かつては、Transmetaが初めてCrusoe搭載マシンのデモを行ない、ソニーがCLIEを公開したイベントであるが、ここ数年、来場者は減少傾向にあり、イベントとして苦しい時期となっていた。本来、このイベントは、毎年6月に行なわれていたのだが、昨年には、その時期にCebit USAが入り、TECHXNYは、9月に追い出されてしまった。CebitUSAは、今年も開催されたようだが、来年は開催中止が決まっている。Linux Worldも来年からはシカゴへ移るとのことで、どうも、ニューヨークでのPC/IT系のイベントは、あんまり旗色が良くないようである。
昨年は、時期がちょうどIDFと重なっていたために取材を断念したが、今年は10月5日からであるため、取材してみることにした。もっとも、これが最後のチャンスという感じがしないでもない。
イベントは、基調講演と展示会場、およびカンファレンスという米国イベントの通常スタイル。基調講演は、10月5日がComputer Assosiates(CA)、10月6日がHewlett-Packard(HP)となっている。

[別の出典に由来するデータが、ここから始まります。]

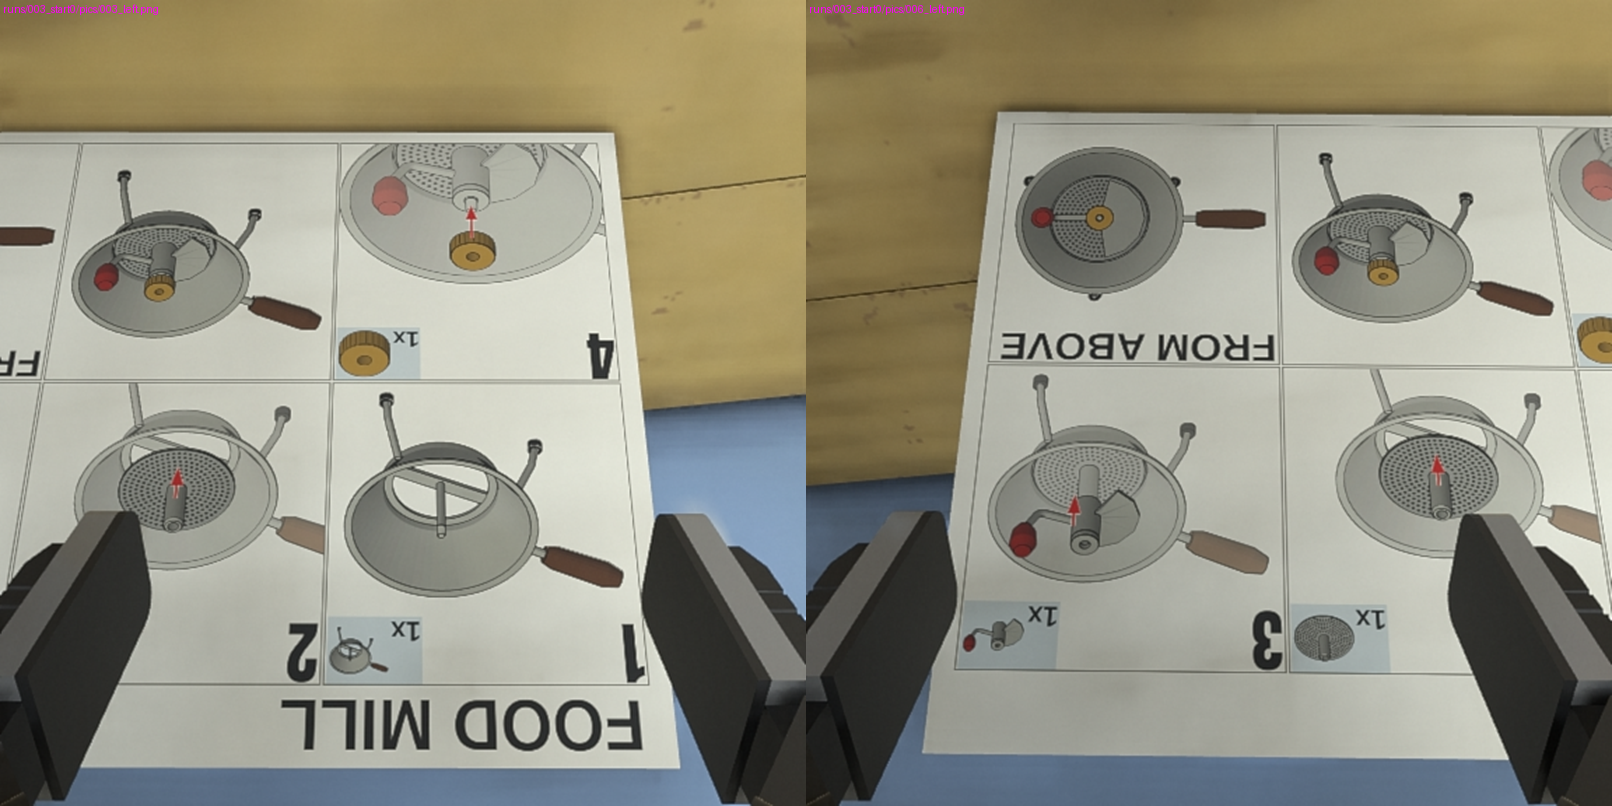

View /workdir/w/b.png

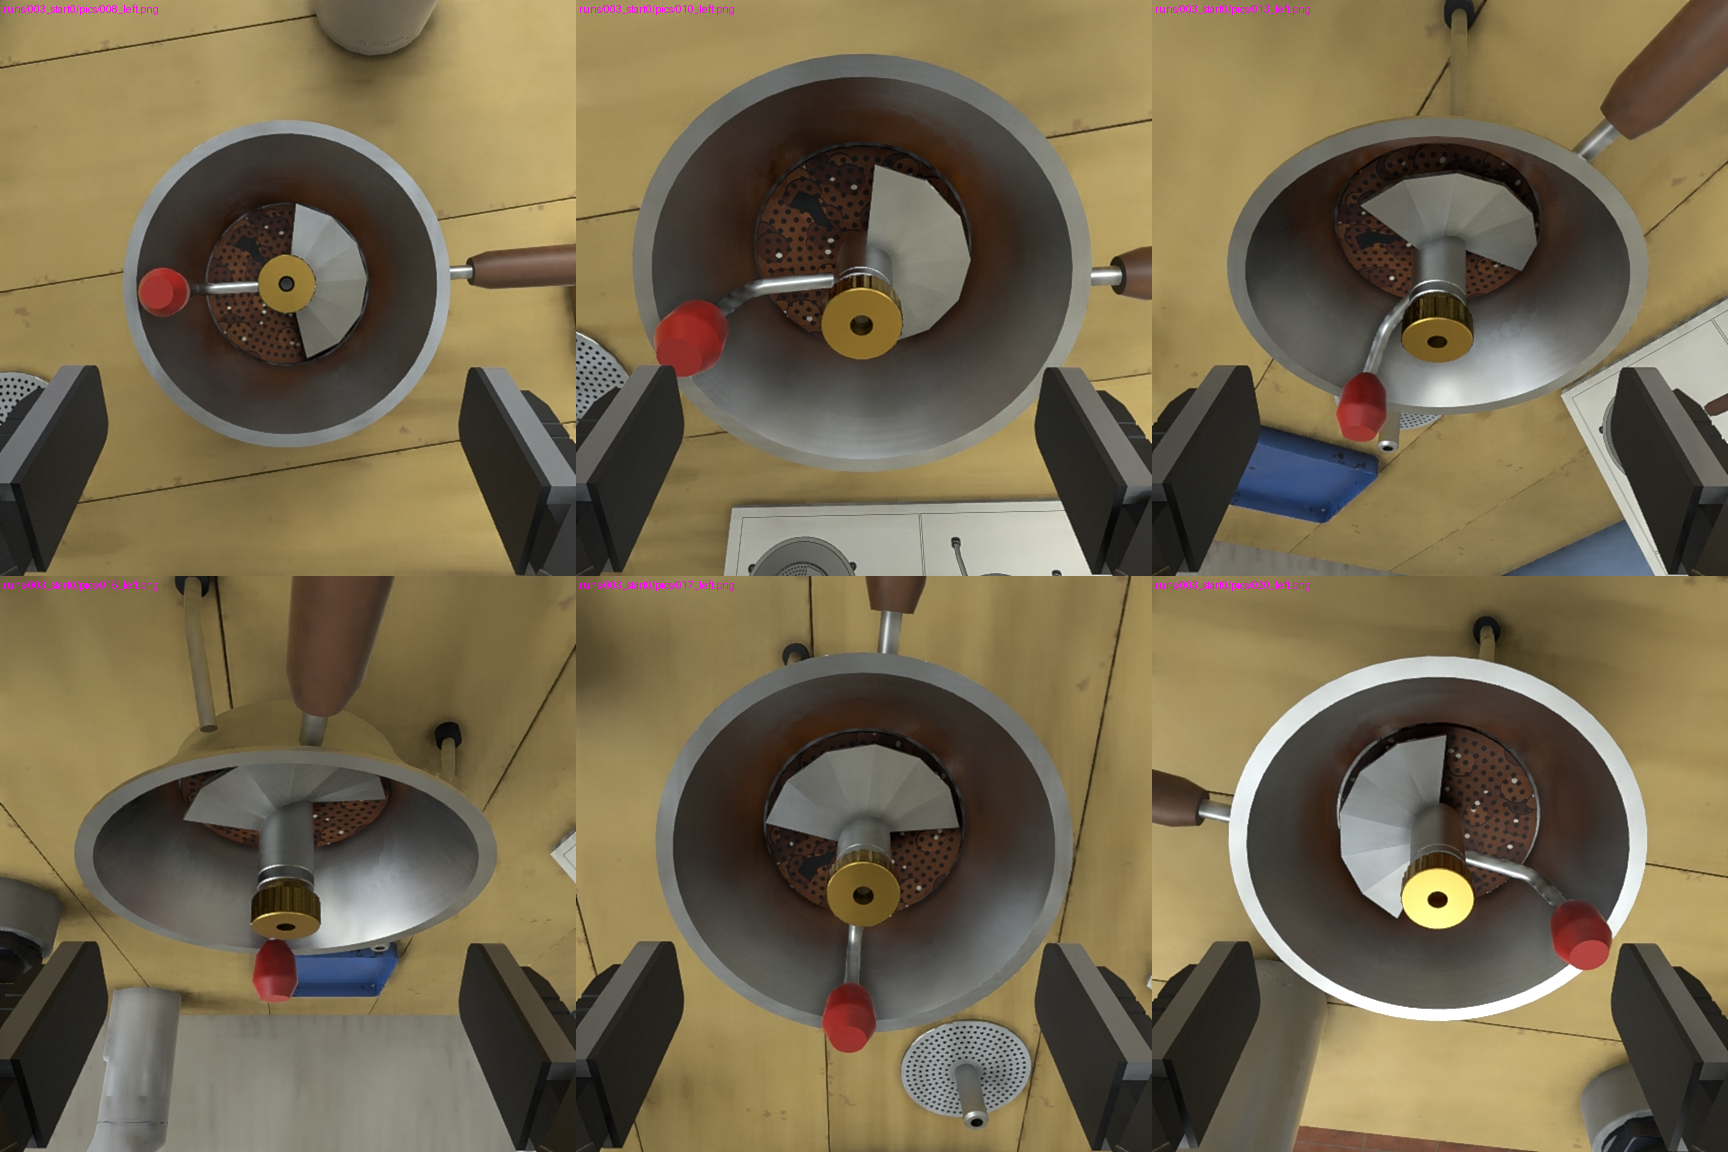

会場となるJacob K. Javits Convention Centerは、2層になった展示会場で、米国のイベント会場としてはそれほど大きなものではない(全体で幕張の1つの展示会場ぐらい)。しかし、TECHXNYでは、その一部だけを使っての開催である。実際には、TECHXNYは、CETEX(Consumer Electronics Trade Expo)、Outsource World、BPO(Business Process Outsourcing event)という複数のイベントが集まっている。主催は、CMP Media、United Bussiness Media社の一部門である。DDJ(Dr. Dobb's Journal)の現在の発行元といっても、DDJって若い人たちは知らないだろう。
●HPはプレスカンファレンスを開催
MicrosoftのAcross Americaで使われる車両 |
さて、初日は、HPのプレス・カンファレンスがあるというので、出席してみることにした。内容は、HPのスモール・ビジネス戦略である。スモール・ビジネス(Small and Midsize BussinessとしてSMBと略すらしい)とは、企業規模にして100人ぐらいまでの会社を指す。日本で言えば、中小企業だ。SOHOほど小さくはなく、会社としての体裁を整える程度には組織化されている会社だ。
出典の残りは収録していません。